As part of the utility’s 2018 general rate case, the California Public Utilities Commission is considering a challenge from the Solar Energy Industries Association (SEIA) and Vote Solar against SCE’s multibillion-dollar grid modernization plan. This sprawling document covers everything from replacing hundreds of smaller substations with more powerful ones, to merging its complex of software platforms into an overarching system of systems

In simple terms, the groups say that $2.7 billion of the $4 billion or so SCE wants to spend over the next three years on this effort isn’t necessary, for two main reasons. One, the groups say that SCE is overestimating how much distributed solar will be coming onto its system over that time -- a proposition it backs up with SEIA/GTM Research data. Second, it doesn’t take into account the positive values that could be provided by DERs. 

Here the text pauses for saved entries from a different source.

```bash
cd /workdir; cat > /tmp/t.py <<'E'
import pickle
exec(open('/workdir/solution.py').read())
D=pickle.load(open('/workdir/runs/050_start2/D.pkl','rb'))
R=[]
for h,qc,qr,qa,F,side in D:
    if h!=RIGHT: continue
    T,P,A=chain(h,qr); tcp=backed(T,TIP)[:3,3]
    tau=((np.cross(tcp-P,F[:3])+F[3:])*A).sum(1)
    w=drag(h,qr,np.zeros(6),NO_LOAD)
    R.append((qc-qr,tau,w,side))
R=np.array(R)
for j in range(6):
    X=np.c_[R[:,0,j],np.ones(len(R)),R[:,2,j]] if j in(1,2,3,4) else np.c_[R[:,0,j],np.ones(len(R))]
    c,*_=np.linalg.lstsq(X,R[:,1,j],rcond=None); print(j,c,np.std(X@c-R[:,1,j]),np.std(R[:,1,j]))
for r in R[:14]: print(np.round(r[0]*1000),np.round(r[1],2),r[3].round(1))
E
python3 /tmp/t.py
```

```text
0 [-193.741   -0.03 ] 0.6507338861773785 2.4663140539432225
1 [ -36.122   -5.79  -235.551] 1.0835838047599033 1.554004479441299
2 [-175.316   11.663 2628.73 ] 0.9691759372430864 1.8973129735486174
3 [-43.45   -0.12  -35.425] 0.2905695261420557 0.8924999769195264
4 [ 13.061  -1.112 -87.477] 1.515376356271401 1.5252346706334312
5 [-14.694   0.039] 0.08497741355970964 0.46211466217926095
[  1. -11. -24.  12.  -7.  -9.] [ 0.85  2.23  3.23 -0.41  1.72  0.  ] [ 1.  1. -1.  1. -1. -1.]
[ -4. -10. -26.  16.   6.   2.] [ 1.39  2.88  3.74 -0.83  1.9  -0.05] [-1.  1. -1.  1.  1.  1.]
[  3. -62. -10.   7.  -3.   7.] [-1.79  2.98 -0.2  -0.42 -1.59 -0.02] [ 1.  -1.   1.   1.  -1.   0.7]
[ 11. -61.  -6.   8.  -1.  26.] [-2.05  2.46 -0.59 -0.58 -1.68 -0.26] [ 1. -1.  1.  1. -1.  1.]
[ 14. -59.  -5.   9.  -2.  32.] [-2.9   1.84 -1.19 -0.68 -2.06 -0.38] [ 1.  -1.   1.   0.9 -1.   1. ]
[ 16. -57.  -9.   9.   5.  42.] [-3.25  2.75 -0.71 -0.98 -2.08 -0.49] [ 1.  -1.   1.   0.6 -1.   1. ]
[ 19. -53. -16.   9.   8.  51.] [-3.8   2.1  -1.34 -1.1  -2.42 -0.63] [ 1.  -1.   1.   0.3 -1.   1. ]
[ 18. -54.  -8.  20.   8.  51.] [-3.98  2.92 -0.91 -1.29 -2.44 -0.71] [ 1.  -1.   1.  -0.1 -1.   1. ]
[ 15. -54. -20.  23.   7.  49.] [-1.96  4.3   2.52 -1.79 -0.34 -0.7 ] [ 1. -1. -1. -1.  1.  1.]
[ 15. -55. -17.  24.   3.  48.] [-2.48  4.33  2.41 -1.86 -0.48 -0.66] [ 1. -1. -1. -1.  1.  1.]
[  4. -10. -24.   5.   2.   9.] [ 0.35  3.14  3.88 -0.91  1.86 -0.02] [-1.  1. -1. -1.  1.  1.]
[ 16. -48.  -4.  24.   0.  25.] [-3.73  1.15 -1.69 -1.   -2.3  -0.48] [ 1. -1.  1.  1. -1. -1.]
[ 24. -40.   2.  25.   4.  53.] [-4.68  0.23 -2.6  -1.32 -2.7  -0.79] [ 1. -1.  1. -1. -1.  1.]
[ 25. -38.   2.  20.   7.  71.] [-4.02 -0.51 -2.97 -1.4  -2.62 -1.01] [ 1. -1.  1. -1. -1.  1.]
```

“SCE is underestimating the positive and exaggerating the negative impact of distributed energy,” Sean Gallagher, SEIA’s vice president of state affairs, explained in a blog post. SEIA wants the utility to turn to the CPUC’s Distributed Resource Planning (DRP) proceeding to “determine the optimal locations for grid modernization investments and the relative cost-effectiveness of utility-owned versus third-party-owned communications technologies."

It’s not clear whether SCE could be expected to include such values in an ongoing rate case, however -- after all, the rules for valuing DERs are only just being formulated through the DRP proceeding, while the follow-on IDER proceeding to turn these values into actual compensation awaits action after its sponsor, Commissioner Mike Florio, departed last year. Whether or not SCE is overestimating solar growth is another matter, and it seems like something commission staff might address.